Application Integration
Use extensions for shared application state, hooks for lifecycle behavior, and shutdown settings when the host application already owns process signals:
use std::time::Duration;
let worker = WorkerOptions::default()
.add_extension(app_config)
.listen_os_shutdown_signals(false)
.shutdown_signal(host_shutdown())
.shutdown_grace_period(Duration::from_secs(5))
.define_job::<SendEmail>()
.init()
.await?;
Shutdown configuration controls when the worker starts graceful shutdown, how long in-flight jobs may continue, and when shutdown-aborted jobs should be made eligible for retry. See Shutdown.
Recovery
Worker recovery is disabled by default.
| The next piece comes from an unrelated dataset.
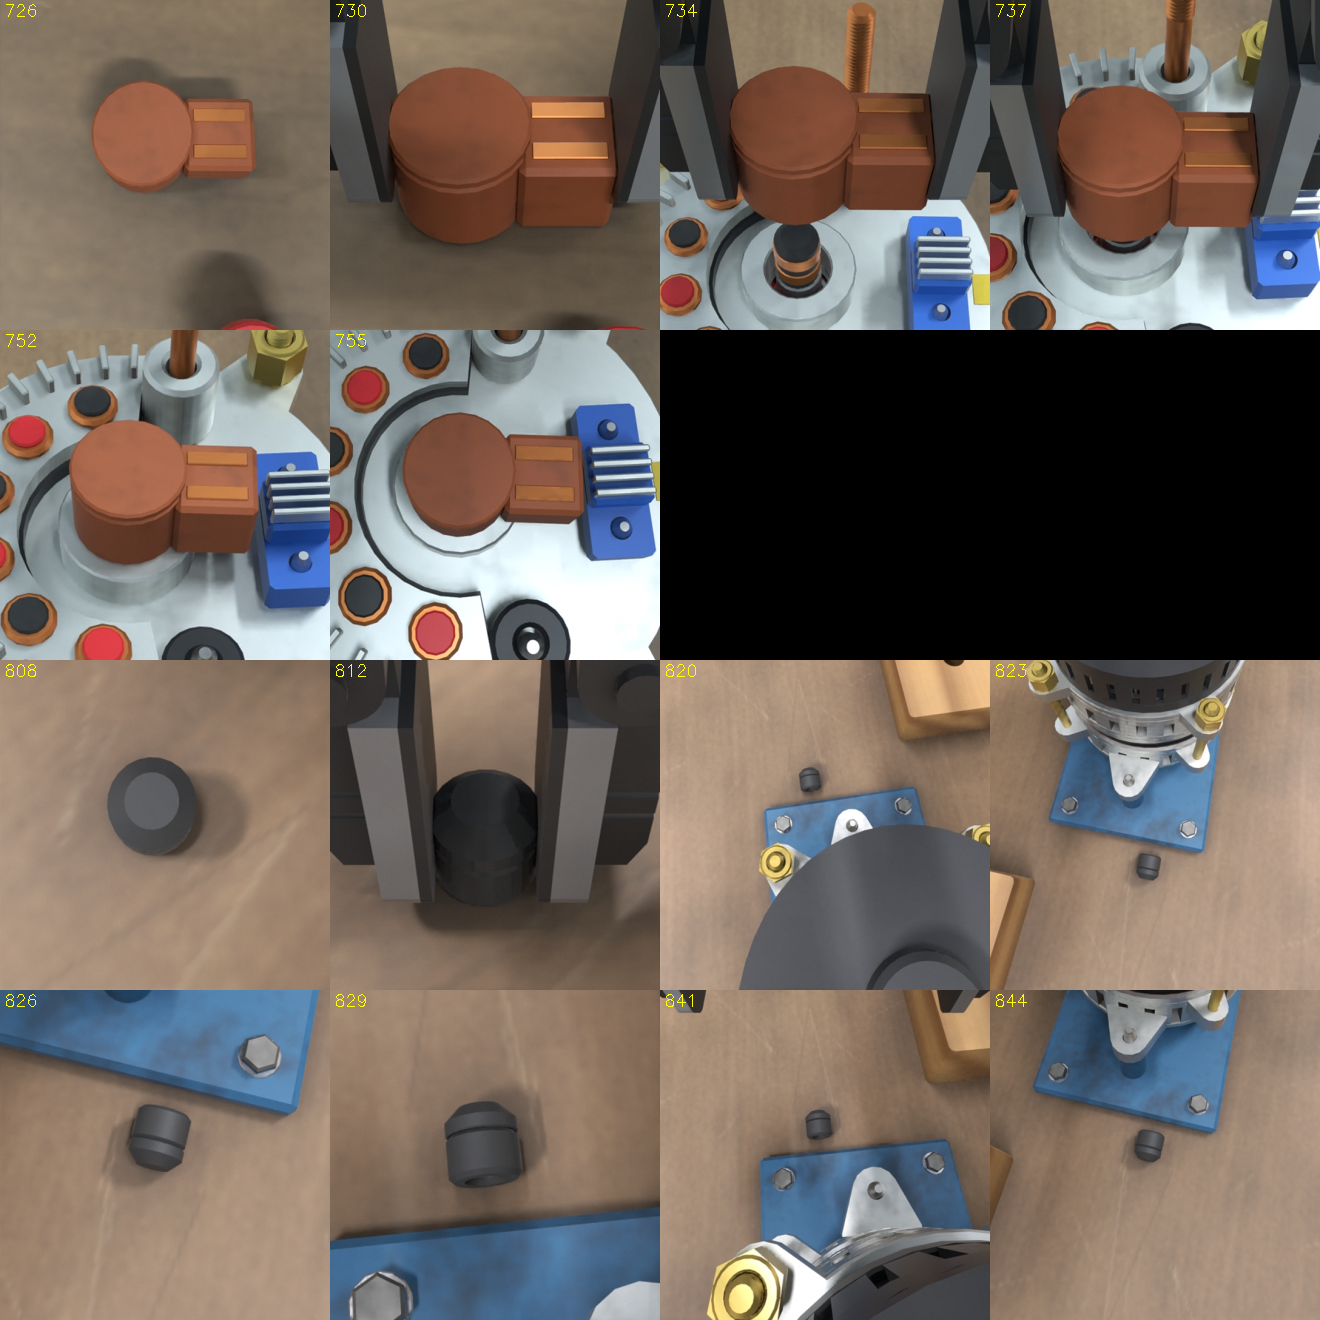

Enable it when your deployment needs jobs locked by crashed or unreachable workers to be released automatically:
use std::time::Duration;
let worker = WorkerOptions::default()
.heartbeat_interval(Duration::from_secs(30))
.sweep_interval(Duration::from_secs(60))
.sweep_threshold(Duration::from_secs(300))
.recovery_delay(Duration::from_secs(30))
.define_job::<SendEmail>()
.init()
.await?;
The recovery convenience setters enable recovery while setting their specific
interval or delay. Use worker_recovery(...) when you want to build and pass a
full recovery configuration object. See Worker Recovery.